Birth separates us. Money separates us. Rank, power, privilege . . . But right now those things don’t matter. In the things that do, we’re alike. As he nods, I know he’s coming to realize that.
‘Sir,’ I say, ‘where are the bombers?’
The first thing you do with a defensive position is pound the fuck out of it. You destroy its occupants’ will to fight. If we’re not being bombed there’s a reason and I know what it is. Leona told me, I was just too stupid to realize.
‘No bombers,’ the Wolf agrees. So I ask his permission to speak freely.
‘Quickly would make more sense.’
Our rockets have destroyed half a dozen copters at most. As I watch, a goat tit on the walls lets rip, and another four rockets head skywards. An explosion of chaff sends three after false targets and the fourth misses, only to be blinded by more chaff as it loops back for a second run.
If the U/Free haven’t helped the Thomassi with their defences, then their luck is extraordinary. We’re already fighting a losing battle.
Most of the heavy copters are dropping their cargo, and the first new-model Tuskers are grinding their way up the spiral. I can almost taste the static of their engines and the slap of their tracks.
‘Sven,’ my SIG says. ‘You might want-’
‘Down,’ I order. When Aptitude doesn’t move, I grab her wrist and drag her to the deck. Vijay follows after. Not sure where Debro and Neen are, but he’d better be keeping her safe.
‘Stay down,’ I shout, when the colonel raises his head. ‘Sir.’
Banking, one of the combat copters screams over the H-pad, its guns spinning as bullets slap across our deck, churning up bitumen and cutting a mortar man in two. Small-arms fire follows it into the distance, and it chaffs the only rocket to come close.
‘Fuck,’ Aptitude says.
The deck around us is a mess of spilt blood, crouching men and spent cases from the copter’s chain gun.
‘I imagine,’ the SIG says, ‘it’ll be back for more.’
‘Sir,’ I tell General Luc, ‘you must take Colonel Vijay through the gate.’
The Wolf goes utterly still.
‘What gate would that be?’ he asks finally.
His words are so quiet only I can hear them. General Luc’s fingers are round the handle of his pistol, and he’s already flicked safety. Vijay Jaxx fidgets behind me, as the SIG switches clips with an over-loud click.
‘Of course,’ I say, ‘we’ll need the key.’
The general’s eyes widen at that. Slowly, so he can follow my movements, I undo the top two buttons on my shirt and tug free my dog tags.
‘Where did you get that?’
‘From a friend.’
The general laughs sourly. ‘Any other surprises?’
Battle is raging above us.
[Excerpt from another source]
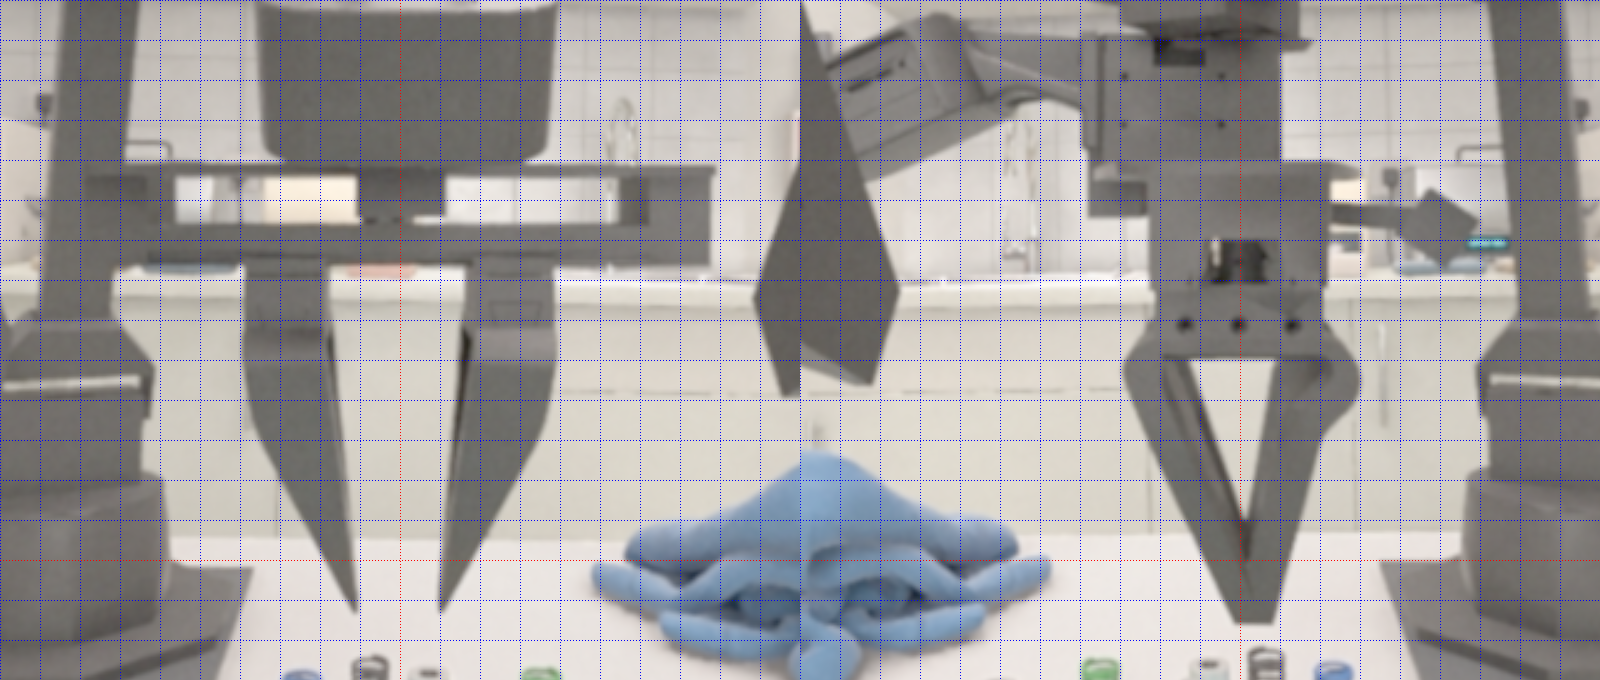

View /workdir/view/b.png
It sounds as if the Wolf Brigade are using up their entire stock of missiles; but sometimes there’s no point saving ammunition for later, and I think we understand this is one of those times.
All the same, raging battle or not, I move slowly as I dip my hand into my jacket pocket and extract the planet buster, its top still open.
‘Fuck,’ General Luc says.
The first time I’ve heard him swear.
‘Sven,’ Colonel Vijay says, ‘you might want to disarm that.’
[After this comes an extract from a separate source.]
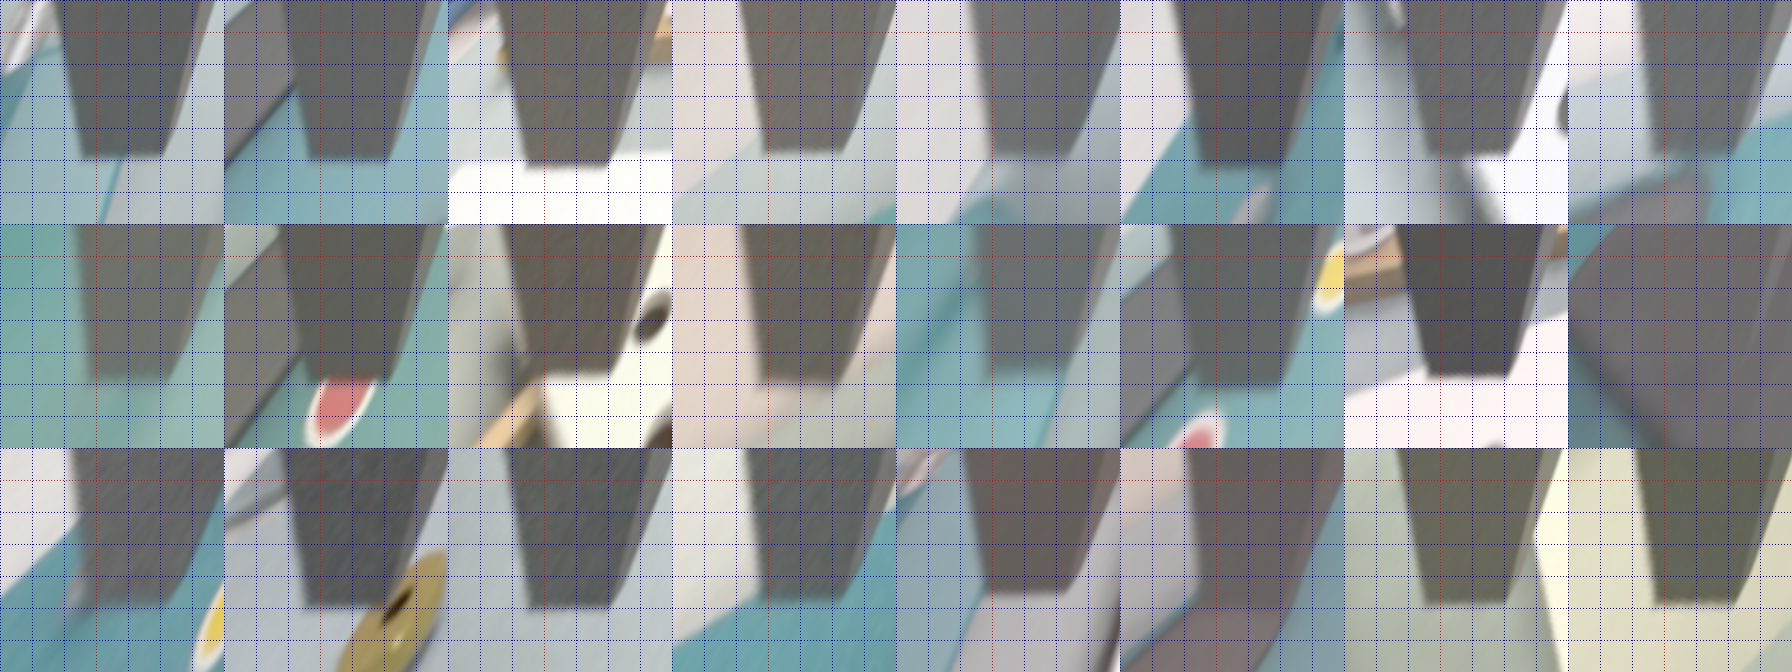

At his suggestion, I flip the lid shut, twist the enamel ring below the button and stand down the planet buster.
‘I take it you were planning to withdraw your parole?’
When I nod, the Wolf smiles.
Only three people on this planet know how a buster works, and two of them have forgotten, that’s what Leona told me. It involves what General Luc’s hex gate and the U/Free’s ships involve. A folding of space so things that exist on one plane exist on another as well. Or, in the case of my planet buster, stop existing at all.
‘Took it from the Uplifted,’ I say, in answer to his next question.
‘Never reported it?’
‘Kept it as an insurance policy.’
A simplification of the last few months of my life.
‘Sir,’ I say, ‘Paper doesn’t know this exists. So it must be the hex gate that stops them bombing the shit out of us.’
A dozen questions fight for air time. The first out of General Luc’s mouth is, ‘What’s Paper Osamu got to do with this?’